I wish my doctors, physical therapists, podiatrists, and orthopedics knew this information. Or maybe they do, yet don't share it? "As far back as 1976, Dr. Brand was pointing out that nearly every case in his waiting room - corns, bunions, hammertoes, flat feet, fallen arches - was nearly non-existent in countries where most people go barefoot" (McDougall, pg 177).
That is incredible! The specialists that I saw told me that I over pronated my feet.
"'Pronation has become this very bad word, but it's just the natural movement of the foot. The foot is supposed to pronate.'
To see pronation in action, kick off your shoes and run down the driveway. On a hard surface, your feet will briefly unlearn the habits they picked up in shoes and automatically shift to self-defense mode: you'll find yourself landing on the outside edge of your foot, then gently rolling from little toe over to big toe until your foot is flat. That's pronation - just a mild, shock-absorbing twist that allows your arch to compress" (McDougall, pg 176).
Why do arch supports weaken the feet? "You support an area, it gets weaker. Use it extensively, it gets stronger....Run barefoot and you don't have all those troubles" (McDougall, pg 182).

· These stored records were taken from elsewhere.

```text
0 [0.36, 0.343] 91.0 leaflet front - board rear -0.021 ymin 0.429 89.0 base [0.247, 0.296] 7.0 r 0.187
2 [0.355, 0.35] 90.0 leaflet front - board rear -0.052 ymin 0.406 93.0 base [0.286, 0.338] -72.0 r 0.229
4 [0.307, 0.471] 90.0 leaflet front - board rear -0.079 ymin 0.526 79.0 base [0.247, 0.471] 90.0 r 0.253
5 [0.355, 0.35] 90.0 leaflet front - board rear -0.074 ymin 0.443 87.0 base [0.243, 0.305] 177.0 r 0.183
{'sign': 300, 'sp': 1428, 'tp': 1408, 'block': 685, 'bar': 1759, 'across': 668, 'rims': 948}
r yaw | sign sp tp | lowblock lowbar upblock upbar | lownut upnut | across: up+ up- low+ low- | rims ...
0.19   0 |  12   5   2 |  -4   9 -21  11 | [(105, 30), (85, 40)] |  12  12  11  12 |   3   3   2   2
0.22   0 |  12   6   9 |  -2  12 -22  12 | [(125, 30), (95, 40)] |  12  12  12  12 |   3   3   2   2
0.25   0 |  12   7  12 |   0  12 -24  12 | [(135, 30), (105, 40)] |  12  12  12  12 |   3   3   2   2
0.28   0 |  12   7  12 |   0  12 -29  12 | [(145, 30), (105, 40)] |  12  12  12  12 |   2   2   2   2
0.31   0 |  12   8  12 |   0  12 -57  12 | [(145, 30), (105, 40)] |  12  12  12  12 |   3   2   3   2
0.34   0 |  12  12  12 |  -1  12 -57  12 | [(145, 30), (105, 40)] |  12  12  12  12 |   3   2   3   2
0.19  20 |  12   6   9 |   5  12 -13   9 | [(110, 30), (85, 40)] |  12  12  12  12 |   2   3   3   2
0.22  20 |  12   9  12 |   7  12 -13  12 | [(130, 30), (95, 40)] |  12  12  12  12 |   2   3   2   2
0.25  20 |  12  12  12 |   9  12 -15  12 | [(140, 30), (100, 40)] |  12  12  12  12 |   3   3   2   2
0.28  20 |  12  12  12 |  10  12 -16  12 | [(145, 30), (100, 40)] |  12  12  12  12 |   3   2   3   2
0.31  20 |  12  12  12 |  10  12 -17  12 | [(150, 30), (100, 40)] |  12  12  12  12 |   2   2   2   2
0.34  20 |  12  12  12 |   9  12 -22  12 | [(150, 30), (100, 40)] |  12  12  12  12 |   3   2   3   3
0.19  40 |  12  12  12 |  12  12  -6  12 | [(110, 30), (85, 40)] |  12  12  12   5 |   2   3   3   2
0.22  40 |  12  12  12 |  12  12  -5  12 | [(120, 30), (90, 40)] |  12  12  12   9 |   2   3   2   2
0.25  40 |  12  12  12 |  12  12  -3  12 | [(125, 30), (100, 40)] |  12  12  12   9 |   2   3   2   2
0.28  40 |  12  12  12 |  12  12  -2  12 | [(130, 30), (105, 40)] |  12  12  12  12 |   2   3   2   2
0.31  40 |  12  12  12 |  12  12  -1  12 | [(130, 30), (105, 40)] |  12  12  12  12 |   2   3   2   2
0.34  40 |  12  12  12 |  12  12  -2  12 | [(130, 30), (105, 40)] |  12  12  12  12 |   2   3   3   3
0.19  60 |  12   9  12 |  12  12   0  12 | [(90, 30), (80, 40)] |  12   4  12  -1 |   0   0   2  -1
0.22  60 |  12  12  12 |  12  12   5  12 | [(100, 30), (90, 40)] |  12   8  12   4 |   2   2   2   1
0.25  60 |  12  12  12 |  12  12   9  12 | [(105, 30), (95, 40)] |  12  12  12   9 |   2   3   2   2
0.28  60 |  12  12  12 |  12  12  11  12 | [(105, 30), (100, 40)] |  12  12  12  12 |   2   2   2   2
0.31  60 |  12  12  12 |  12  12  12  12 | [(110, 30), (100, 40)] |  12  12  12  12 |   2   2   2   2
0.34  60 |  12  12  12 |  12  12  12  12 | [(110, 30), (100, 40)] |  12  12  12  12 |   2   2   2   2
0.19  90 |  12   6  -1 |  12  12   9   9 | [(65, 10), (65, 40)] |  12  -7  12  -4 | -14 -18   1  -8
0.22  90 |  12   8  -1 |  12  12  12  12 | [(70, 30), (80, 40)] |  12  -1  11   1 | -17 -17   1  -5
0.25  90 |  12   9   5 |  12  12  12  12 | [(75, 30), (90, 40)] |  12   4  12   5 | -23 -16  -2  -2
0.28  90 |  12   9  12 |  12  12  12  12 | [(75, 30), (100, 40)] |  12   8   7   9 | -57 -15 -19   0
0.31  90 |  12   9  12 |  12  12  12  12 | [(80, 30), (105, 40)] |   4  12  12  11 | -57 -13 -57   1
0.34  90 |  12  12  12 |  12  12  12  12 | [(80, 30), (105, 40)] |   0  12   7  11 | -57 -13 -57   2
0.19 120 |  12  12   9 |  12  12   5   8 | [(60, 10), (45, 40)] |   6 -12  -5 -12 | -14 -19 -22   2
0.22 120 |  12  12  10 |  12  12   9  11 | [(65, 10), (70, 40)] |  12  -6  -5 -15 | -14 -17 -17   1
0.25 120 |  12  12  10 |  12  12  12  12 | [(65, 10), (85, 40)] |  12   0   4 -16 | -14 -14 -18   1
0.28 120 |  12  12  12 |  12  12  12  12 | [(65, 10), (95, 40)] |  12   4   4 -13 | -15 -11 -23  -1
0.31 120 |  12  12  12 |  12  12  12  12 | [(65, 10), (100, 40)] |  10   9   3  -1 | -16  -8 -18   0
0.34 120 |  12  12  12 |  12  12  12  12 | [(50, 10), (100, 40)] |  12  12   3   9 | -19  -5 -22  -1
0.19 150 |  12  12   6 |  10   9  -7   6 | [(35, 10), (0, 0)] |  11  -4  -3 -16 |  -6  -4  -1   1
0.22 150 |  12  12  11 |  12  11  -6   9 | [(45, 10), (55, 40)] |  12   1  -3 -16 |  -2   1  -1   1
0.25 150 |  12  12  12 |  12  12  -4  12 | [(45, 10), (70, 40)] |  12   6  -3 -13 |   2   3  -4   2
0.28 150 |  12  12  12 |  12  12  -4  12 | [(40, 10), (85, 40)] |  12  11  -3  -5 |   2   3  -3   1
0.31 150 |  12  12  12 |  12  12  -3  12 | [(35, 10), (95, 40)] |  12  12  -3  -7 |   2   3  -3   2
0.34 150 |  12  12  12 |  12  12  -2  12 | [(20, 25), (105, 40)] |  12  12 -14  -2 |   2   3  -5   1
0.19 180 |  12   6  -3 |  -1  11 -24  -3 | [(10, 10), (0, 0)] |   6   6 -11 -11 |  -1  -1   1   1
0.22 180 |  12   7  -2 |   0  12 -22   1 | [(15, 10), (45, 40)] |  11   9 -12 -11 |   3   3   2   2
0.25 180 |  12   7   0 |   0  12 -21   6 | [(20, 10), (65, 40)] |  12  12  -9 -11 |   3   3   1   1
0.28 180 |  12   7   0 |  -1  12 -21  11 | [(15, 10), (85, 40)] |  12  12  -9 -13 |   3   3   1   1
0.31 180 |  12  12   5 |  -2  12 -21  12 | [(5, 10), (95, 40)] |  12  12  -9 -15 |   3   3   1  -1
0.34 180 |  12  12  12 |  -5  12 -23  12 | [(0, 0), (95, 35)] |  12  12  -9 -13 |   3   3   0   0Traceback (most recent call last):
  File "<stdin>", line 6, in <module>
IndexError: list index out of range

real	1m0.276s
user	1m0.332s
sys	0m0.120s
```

Might I add "properly" to that extensive use? One can't just extensively use his feet and hope for the best if he's walking improperly and has unbalanced muscles or weak feet. I needed arch supports to tide me over until I was rehabilitated, strong, and pain free. After that, the arch supports should have gone while the strengthening continued. That didn't happen.
Another interesting angle to walking barefoot is this picture, it's about acupressure. (If for some reason you think this picture is phony, know that my cousin - a foot reflexologist - asked me if I had knee problems because of something she felt while working on my foot.) Someone included in a caption: "Every time you walk BAREFOOT you are pressing these pressure points and thus keeping these organs activated at all times."
That makes a lot of sense, though I suspect walking in shoes also keeps those organs active. This explains why bed rest is so bad for the body!
The study by Jeff Pisciotta that I promised:
"Jeff Pisciotta, the senior researcher at Nike Sports Research Lab, assembled twenty runners on a grassy field and filmed them running barefoot. When he zoomed in, he was startled by what he found: instead of each foot clomping down as it would in a shoe, it behaved like an animal with a mind of its own - stretching, grasping, seeking the ground with splayed toes, gliding in for a landing like a lake-bound swan." Jeff said, "We found pockets of people all over the globe who are still running barefoot, and what you find is that during propulsion and landing, they have far more range of motion in the foot and engage more of the toe. Their feet flex, spread, splay, and grip the surface, meaning you have less pronation and more distribution of pressure" (McDougall, pg 183).
Sneakers are just another example of people thinking that they can do something better than God. I'm so thankful for all the information I have at my disposal (Internet and library), and I'm excited to learn more! I'm thrilled that this information relates to my major.
I don't think I'll be running barefoot any time soon, or at least not on pavement. I
definitely want to toughen my feet up and see how my feet handle
walking before I add more pounding. This morning's walk went well.
Comfort definitely depends on the condition of the road. The white lines
are pretty comfortable, and people's front yards feel like velvet.
I'd like to take the advice of Dr. Hartmann who "believes that the best injury-prevention advice he's ever heard came from a coach who advocated 'running barefoot on dewy grass three times a week'" (McDougall, pg 177).
Source
- McDougall, Christopher. Born to Run. A Hidden Tribe, Superathletes, and the Greatest Race the World Has Never seen. New York: Random House, Inc, 2009. Book.